- Theatrical release poster
- Directed by: Eric "Roach" Denis
- Produced by: EyeSteelFilm and Canal D
- Starring: Roach and Starbuck
- Distributed by: EyeSteelFilm
- Release date: 2006;
- Running time: 73 minutes
- Country: Canada
- Language: French

= Punk the Vote! =

Punk the Vote! (in French Punk le vote!) is a 73-minute 2006 Canadian documentary about the Canadian elections, and a hilarious and at the same time a critical take on Canadian politics punk-rock style, when two punks decide to run as independent candidates for the Canadian elections.
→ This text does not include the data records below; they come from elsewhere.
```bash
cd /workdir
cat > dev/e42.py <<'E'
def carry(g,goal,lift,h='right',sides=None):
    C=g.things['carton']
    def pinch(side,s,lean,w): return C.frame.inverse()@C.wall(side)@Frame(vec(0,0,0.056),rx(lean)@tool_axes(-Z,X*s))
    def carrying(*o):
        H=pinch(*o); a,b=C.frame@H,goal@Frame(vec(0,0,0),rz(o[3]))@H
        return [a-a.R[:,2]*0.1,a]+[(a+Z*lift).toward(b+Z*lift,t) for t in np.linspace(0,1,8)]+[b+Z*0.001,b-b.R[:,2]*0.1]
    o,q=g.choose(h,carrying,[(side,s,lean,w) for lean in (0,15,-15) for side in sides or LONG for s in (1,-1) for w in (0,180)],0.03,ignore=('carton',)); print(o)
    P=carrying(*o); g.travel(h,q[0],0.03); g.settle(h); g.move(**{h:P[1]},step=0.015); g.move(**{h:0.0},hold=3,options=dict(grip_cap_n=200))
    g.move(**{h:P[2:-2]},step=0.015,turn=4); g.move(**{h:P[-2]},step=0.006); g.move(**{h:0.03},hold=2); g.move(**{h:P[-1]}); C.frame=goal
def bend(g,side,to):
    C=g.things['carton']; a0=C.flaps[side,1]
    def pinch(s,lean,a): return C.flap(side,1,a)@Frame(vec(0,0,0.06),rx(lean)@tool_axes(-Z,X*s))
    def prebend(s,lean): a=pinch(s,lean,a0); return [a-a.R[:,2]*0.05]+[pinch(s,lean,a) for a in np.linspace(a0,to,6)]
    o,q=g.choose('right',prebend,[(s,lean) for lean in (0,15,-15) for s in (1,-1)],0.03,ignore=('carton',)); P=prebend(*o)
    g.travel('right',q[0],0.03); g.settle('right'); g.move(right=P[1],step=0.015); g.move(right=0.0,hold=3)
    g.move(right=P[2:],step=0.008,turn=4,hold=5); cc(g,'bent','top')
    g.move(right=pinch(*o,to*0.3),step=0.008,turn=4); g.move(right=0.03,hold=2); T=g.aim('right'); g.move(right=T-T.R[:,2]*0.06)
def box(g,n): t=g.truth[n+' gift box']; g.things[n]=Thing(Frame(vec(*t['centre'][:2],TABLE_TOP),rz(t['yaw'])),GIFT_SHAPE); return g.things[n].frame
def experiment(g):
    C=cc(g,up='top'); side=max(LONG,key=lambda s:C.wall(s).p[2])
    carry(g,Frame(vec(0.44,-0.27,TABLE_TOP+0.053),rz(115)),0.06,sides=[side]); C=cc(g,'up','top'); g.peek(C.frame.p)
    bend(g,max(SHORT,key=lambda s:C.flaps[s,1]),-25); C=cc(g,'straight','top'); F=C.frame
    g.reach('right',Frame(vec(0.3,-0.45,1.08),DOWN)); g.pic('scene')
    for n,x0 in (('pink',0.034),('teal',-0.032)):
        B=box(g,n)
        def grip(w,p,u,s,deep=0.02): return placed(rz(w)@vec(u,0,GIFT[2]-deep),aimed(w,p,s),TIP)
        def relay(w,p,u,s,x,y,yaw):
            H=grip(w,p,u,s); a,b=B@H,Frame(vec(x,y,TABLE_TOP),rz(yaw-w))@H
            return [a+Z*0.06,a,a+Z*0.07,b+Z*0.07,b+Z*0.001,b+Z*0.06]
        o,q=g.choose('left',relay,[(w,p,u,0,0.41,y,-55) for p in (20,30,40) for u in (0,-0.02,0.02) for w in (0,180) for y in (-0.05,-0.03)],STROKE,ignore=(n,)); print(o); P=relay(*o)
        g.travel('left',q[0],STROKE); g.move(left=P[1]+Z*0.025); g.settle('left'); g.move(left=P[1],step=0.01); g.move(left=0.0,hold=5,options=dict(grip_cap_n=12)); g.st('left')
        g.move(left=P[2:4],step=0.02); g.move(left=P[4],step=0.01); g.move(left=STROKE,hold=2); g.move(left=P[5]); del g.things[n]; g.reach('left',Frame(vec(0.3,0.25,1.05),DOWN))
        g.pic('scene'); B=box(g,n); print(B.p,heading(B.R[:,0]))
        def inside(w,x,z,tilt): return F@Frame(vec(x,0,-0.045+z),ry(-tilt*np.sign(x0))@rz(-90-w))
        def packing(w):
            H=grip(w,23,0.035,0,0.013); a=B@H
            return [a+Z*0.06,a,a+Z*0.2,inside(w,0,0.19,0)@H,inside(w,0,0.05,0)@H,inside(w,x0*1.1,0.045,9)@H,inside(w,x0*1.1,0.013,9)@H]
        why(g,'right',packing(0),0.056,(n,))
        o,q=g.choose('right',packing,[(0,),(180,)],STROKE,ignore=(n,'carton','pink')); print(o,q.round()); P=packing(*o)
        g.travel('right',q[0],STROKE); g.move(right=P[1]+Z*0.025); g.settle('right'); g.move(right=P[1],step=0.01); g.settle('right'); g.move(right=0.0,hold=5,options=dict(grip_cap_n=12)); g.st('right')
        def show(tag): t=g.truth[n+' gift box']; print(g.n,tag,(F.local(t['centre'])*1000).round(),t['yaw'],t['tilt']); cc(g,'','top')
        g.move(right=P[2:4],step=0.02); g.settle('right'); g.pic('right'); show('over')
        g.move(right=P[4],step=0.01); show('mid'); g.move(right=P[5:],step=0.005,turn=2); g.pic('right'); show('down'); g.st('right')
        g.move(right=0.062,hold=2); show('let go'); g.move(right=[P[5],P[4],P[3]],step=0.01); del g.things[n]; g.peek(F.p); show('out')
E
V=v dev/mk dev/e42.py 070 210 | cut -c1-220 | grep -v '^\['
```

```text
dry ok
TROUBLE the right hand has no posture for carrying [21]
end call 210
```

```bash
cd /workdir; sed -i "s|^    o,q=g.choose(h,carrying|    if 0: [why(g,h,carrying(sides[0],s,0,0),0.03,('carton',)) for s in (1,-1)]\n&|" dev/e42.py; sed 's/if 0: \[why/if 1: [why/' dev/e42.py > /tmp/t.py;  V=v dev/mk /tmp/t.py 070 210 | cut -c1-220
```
The film is directed by Eric "Roach" Denis of EyeSteelFilm, a Montreal-based documentary production company. It was produced by EyeSteelFilm in association with Canal D Canadian specialty channel specializing in documentaries.
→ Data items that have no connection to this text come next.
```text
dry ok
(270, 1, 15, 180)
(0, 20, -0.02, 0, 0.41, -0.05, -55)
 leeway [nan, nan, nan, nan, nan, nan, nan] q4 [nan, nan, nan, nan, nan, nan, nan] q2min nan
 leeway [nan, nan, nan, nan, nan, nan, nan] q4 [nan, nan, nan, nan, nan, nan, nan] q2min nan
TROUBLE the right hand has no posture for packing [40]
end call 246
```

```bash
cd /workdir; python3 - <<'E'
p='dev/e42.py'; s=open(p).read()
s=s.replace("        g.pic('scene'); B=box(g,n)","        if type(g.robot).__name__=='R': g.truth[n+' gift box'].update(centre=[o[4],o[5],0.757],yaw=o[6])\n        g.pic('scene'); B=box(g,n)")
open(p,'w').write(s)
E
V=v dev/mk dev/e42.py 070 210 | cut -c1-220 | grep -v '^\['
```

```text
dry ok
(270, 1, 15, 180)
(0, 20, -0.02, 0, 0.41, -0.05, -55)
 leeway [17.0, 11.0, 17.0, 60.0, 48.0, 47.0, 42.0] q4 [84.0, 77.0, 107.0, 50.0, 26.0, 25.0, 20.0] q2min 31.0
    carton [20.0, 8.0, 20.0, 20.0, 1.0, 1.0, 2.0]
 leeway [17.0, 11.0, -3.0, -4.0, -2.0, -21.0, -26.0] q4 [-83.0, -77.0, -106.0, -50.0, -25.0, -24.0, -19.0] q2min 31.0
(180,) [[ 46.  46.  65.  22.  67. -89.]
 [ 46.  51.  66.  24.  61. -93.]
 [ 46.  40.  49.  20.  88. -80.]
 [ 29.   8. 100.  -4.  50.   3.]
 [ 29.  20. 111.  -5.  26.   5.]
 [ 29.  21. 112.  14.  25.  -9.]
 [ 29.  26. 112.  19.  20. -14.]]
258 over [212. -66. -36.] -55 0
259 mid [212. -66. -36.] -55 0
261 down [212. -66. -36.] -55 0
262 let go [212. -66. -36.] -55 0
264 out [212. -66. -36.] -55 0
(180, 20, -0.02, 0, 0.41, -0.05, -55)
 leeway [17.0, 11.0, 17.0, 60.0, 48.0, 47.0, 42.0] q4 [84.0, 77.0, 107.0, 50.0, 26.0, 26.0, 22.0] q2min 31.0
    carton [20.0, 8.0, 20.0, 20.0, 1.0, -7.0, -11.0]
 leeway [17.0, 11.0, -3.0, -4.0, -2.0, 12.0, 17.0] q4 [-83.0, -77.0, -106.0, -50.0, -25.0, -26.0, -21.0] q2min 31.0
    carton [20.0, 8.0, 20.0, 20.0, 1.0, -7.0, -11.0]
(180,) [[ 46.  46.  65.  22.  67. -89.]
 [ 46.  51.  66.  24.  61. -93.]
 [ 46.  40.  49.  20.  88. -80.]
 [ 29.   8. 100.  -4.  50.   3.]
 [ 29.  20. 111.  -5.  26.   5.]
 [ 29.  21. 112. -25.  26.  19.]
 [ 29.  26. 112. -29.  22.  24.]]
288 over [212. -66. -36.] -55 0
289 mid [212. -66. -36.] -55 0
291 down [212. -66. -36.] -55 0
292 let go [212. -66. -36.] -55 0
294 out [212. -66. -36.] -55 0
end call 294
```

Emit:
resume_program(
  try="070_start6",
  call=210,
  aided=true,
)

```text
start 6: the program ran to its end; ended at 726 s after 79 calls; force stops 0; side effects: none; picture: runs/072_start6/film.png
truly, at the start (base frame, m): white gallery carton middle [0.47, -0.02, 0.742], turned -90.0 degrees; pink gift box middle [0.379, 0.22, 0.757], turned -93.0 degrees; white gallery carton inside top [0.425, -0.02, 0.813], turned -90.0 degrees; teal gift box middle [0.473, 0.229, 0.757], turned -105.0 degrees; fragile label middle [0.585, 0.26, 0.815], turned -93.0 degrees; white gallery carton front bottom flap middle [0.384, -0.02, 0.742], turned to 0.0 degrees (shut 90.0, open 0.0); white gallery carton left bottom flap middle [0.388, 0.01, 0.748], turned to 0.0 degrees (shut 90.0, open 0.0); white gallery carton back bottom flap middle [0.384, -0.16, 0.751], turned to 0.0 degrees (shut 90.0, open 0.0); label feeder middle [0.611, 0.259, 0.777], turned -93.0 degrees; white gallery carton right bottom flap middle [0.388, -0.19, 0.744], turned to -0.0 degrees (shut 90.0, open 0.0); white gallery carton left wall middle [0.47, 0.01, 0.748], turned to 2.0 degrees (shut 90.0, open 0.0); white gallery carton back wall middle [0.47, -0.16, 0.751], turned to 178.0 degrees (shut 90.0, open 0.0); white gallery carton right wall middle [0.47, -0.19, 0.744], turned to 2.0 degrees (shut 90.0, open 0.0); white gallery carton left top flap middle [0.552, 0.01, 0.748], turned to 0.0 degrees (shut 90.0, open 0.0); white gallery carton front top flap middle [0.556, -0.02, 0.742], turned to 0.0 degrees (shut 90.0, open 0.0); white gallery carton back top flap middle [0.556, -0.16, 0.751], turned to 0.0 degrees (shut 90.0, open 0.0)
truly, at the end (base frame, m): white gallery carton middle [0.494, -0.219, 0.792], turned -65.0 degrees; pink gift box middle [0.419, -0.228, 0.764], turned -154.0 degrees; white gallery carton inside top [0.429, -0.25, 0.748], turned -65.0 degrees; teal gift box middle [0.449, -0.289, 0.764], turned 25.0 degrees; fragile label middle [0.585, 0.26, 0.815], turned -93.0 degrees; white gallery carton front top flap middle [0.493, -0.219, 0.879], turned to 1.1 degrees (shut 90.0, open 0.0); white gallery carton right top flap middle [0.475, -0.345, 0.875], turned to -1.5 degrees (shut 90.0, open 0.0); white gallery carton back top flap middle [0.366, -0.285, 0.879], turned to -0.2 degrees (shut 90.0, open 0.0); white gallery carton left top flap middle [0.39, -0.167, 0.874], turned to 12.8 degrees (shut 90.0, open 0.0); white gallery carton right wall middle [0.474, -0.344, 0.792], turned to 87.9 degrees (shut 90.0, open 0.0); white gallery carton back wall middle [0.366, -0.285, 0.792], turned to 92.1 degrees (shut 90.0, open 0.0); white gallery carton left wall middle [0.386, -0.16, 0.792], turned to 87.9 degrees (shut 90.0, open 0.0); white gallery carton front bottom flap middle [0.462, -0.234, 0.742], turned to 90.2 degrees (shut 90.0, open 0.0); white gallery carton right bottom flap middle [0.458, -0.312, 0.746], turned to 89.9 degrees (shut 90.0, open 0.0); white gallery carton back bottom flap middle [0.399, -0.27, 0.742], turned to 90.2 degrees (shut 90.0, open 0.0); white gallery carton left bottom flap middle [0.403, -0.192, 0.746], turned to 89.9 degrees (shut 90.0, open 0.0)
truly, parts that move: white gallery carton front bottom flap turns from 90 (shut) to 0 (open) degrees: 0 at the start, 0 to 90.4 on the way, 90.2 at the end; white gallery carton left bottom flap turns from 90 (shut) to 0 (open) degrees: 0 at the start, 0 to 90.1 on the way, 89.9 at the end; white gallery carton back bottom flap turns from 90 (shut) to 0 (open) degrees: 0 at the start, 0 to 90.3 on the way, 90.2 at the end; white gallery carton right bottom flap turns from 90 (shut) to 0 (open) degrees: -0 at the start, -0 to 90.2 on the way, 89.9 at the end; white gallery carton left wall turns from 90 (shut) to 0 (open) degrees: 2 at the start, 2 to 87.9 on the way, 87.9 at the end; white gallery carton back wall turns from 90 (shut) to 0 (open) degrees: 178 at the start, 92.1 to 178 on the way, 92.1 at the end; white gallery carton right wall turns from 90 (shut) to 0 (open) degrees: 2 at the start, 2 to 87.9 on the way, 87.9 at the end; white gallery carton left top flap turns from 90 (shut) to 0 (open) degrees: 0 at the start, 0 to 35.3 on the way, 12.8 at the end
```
The film was shown in 2006 at the Festival du Nouveau Cinéma in Montreal and in 2007 at Les Rendez-vous du cinéma québécois in Québec City and Montréal

==Synopsis==
Roach and Starbuck, two hardcore punks from Montreal, try to form their own political party, but run out of time due to Canada's electoral process. Instead, they decide to campaign for political office as independent candidates in a rich Montreal district called Outremont. As they hit the campaign trail in one of Canada's wealthiest communities, each wants to do it his own way. While Roach proposes to reform the "rotting electoral system" as he calls it, Starbuck's punk rock performance art is designed to shock the electorate into waking the up. Roach mounts a media campaign proposing proportional representation; Starbuck campaigns door-to-door wearing a leather cape and a dildo, telling voters: "If you like it up the a**, vote Liberal!".